Galaxy's Edge Read online

Page 14


  “Where’d you learn to carve?”

  He seemed confused by the question at first. “What? Oh. On Jakku. I carved umbo nuts to sell as beads. There’s no shortage of wood here. I just…” He sighed. “I have to do something. Feel like I’m contributing.”

  Vi stopped, turned, and put her hands on his shoulders, looking directly into his eyes to drive her point home. “Your worth is not measured by what you produce. You understand that, right? Leia sent you here to support me and the eventual recruitment facility, and you can’t do that until there’s a facility. You’re doing exactly what I need you to do, right now. I’m not asking for anything more. I’m glad you’re here.”

  His deep hazel eyes seemed to soften and melt, and his eyelashes swept down and his lips parted as he leaned in, and—

  Vi released his shoulders and stepped back.

  “Archex, what are you doing?”

  He swallowed hard, eyes darting everywhere but at her in his confusion and embarrassment. “Oh, I…I mean, I thought that…”

  “Were you trying to kiss me?”

  He squeezed his eyes shut like a child trying to hide. “No. Yes. Maybe?”

  Vi tried not to laugh. Dr. Kalonia had told her this might happen as whatever feelings the First Order had suppressed in him naturally arose over time. His confusion was only natural.

  “Then I’ll go ahead and let you in on a little secret: I’m not into it.”

  He grimaced. “Yeah, why would you be? After what I did to you. I can’t believe I even tried to…It just felt like—I’m so sorry—”

  She interrupted him before he could dig himself into a hole. “Look. We work together. We’re partners. I care about you, but not like that.”

  She’d never cared for anyone like that, men or women, never had such urges, but he didn’t need to know that now. She shrugged almost comically, put her hands in her pockets, and started walking again as if nothing awkward had happened. After a moment, Archex joined her.

  “But when you touched me and looked into my eyes, I felt—”

  “A connection.”

  “Yeah.” The poor guy sounded so confused, and Vi felt bad that she was the only person around to explain it to him.

  “People have those all the time. They have relationships. We’re wired for touch. It’s not always about kissing. Sometimes it is. This time it wasn’t. But if you hit on anybody in town, I won’t take it personally. I’ll even be your wingmate.” She tossed him a grin. “Look, just know that I’m your friend, and I’m here for you.
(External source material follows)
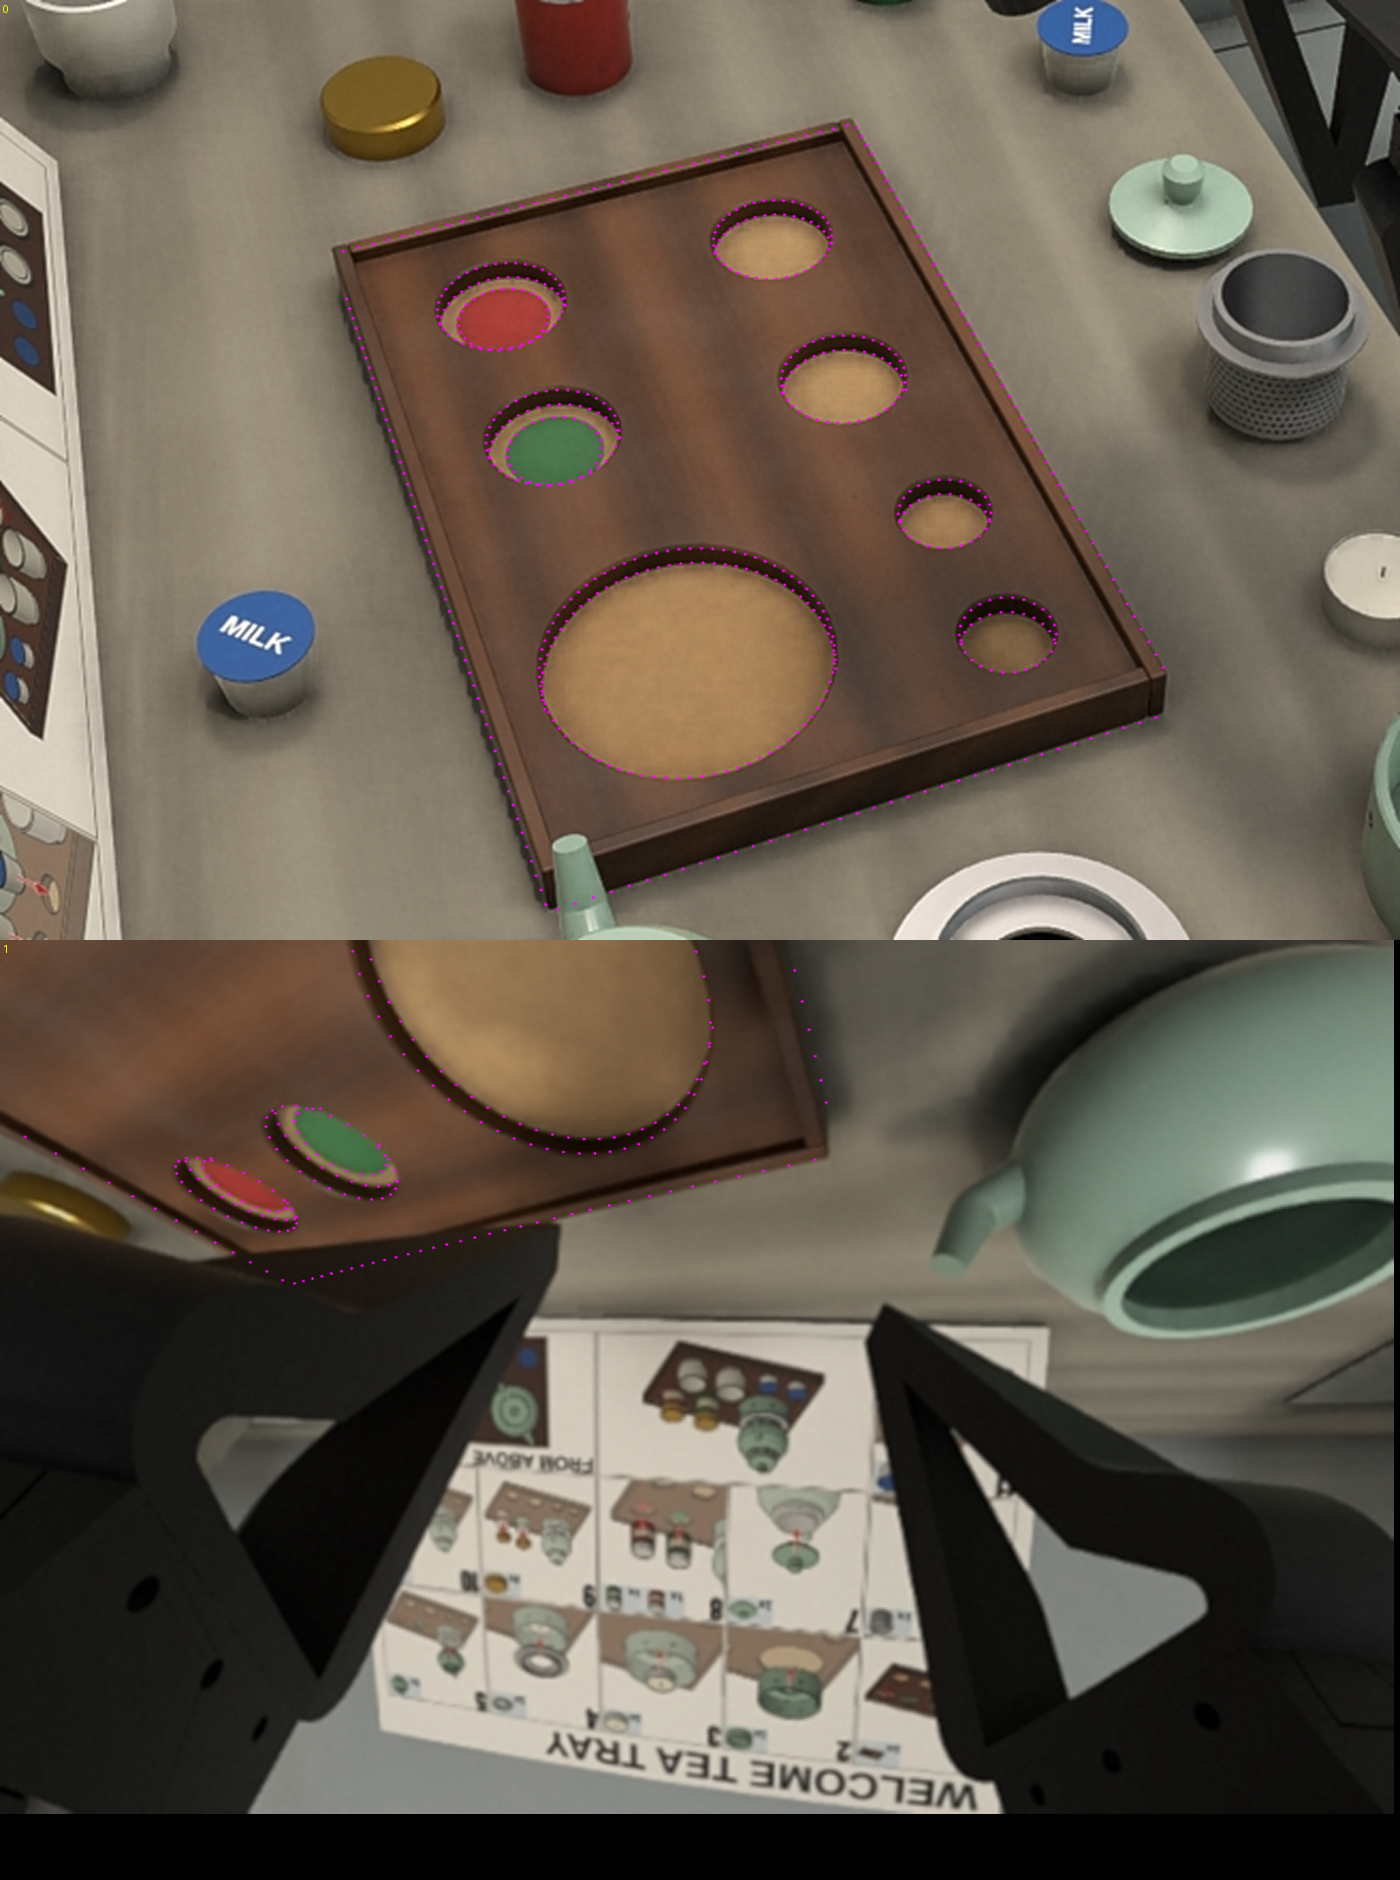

Not romantically or physically, but for pretty much anything else. You can count on me. Okay?”

  Archex sighed heavily. “Okay. Yeah. Sorry. Thanks.”

  Now Vi couldn’t help chuckling. “Well, at least we’ve reached peak awkwardness now, right? So everything should be smooth from here on out.”

  “I’ll tell you after I’ve seen town.”

  They’d reached the archway by then, and Vi enjoyed introducing Archex to Black Spire Outpost. Already it felt familiar and friendly, and their earlier miscommunication was soon forgotten. Archex was truly enthusiastic about the food at Tuggs’ Grub and had a spirited conversation with Cookie himself about spices, which he later hunted down in the market to use on the wild game he hoped to serve up back at camp. He sold his carvings to Zabaka at the toy shop for almost nothing but was bursting with pride at earning his own money for the first time—especially since the busy Toydarian told him she’d buy anything else he carved of similar quality. He haggled with an old woman for a heavy cooking pot, and she tossed in a carved spoon for free. For a while there, he seemed almost happy.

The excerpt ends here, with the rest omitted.